Santa Fe Police Chief Garcia and District Attorney Pacheco’s mutual buck-passing upon public exposure of their excessive practices reflects stubborn but embarrassed culpability. As Milan Simonich aptly put it in his 5/18/2015 column in The Santa Fe New Mexican, this problem should have been resolved the old fashioned way: a serious sit-down parent-teacher conference in the principal’s office resulting in well-earned apologies from both sides. That would be the civil solution, and would serve to strengthen community ties. But today’s overburdened regulatory environment of education and law-enforcement limits the principal’s and even district superintendent’s authority to solve problems. This further damages the community’s ability to function effectively and thereby weakens its institutions.

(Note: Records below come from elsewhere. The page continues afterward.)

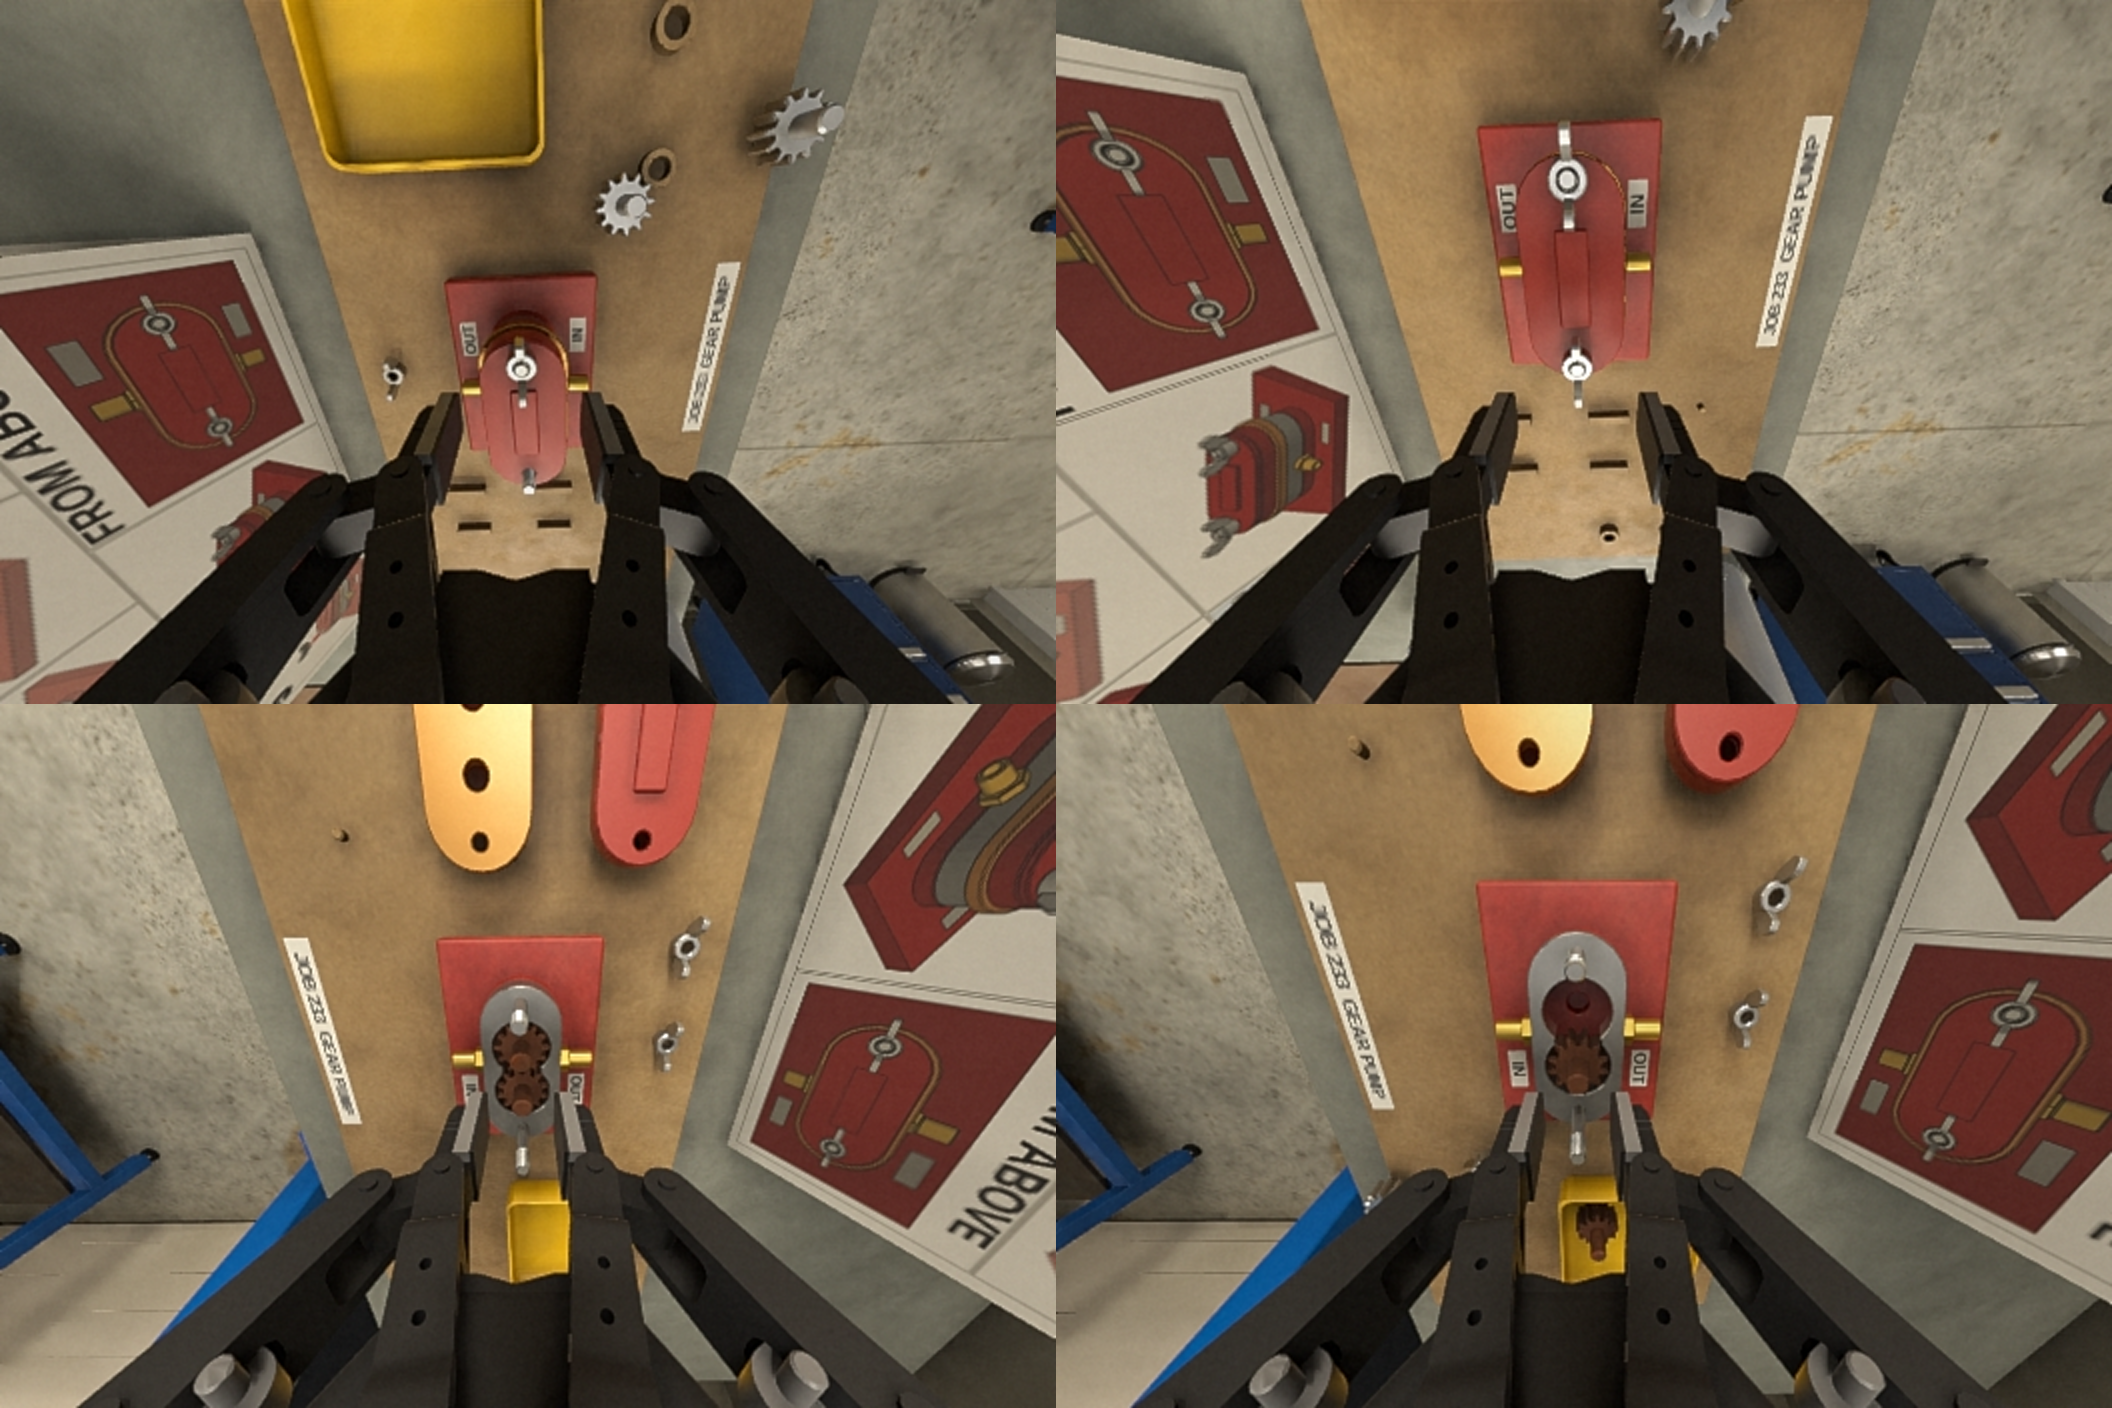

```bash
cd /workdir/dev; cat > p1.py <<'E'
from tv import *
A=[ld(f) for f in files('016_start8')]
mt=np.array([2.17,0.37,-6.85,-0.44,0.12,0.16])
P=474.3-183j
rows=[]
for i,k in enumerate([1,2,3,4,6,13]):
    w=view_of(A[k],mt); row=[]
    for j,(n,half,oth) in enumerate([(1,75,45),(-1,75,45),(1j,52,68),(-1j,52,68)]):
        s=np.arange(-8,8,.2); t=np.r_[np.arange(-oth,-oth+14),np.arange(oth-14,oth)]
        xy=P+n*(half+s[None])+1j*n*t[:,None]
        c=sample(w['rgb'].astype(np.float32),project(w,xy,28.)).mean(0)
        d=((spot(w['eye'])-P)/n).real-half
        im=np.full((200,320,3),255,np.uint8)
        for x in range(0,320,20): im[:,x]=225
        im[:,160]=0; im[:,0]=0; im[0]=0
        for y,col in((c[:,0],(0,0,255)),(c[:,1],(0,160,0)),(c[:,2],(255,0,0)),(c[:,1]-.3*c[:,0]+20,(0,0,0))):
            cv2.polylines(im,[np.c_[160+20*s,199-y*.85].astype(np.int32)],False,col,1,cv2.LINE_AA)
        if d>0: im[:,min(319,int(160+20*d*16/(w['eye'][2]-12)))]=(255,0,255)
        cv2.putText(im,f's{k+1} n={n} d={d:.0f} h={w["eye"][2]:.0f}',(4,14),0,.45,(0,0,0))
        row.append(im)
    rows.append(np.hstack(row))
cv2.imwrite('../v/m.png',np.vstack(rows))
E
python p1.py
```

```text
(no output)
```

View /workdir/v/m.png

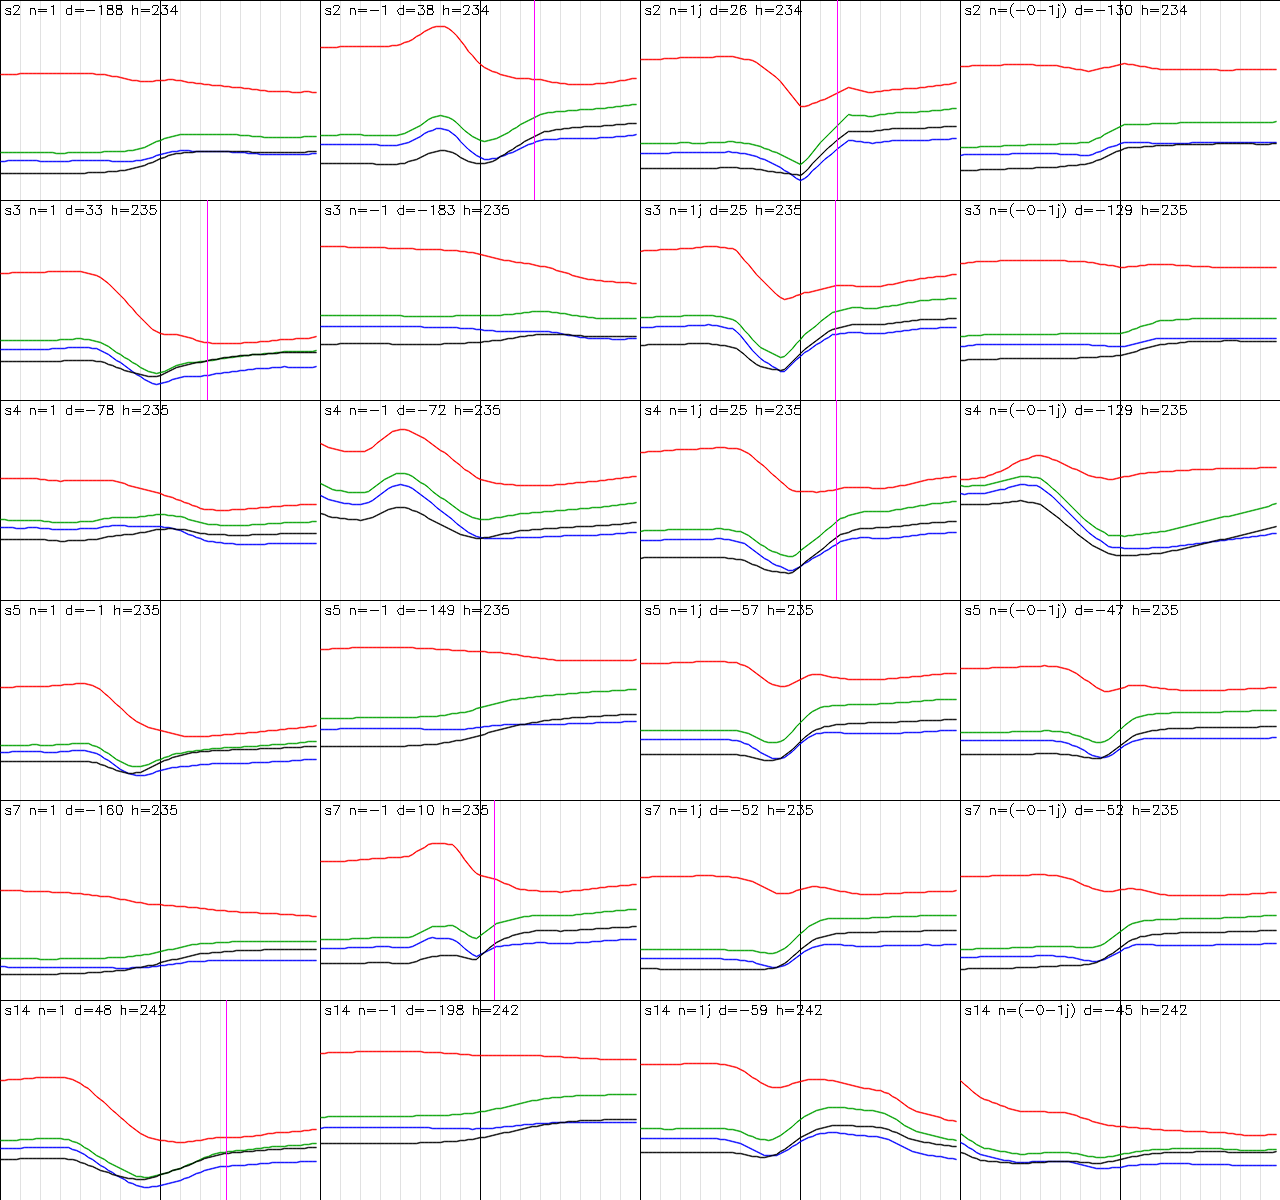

When police rush to criminally charge a teacher and principal in a dispute over classroom authority, the school becomes the dangerous equivalent of a police state. Santa Fe Schools Superintendent Joel Boyd did the right thing in confronting the police chief over this. This police intrusion into the internal affairs of a civil institution reflects an intolerable totalitarian mentality. Police and prosecutor both have a whole lot to reconsider if they are to salvage any credibility for their departments. However, we must remember that this is not some rare parochial incident. Instead, the behavior of police and prosecutor is notably symptomatic of a much larger and deeper problem.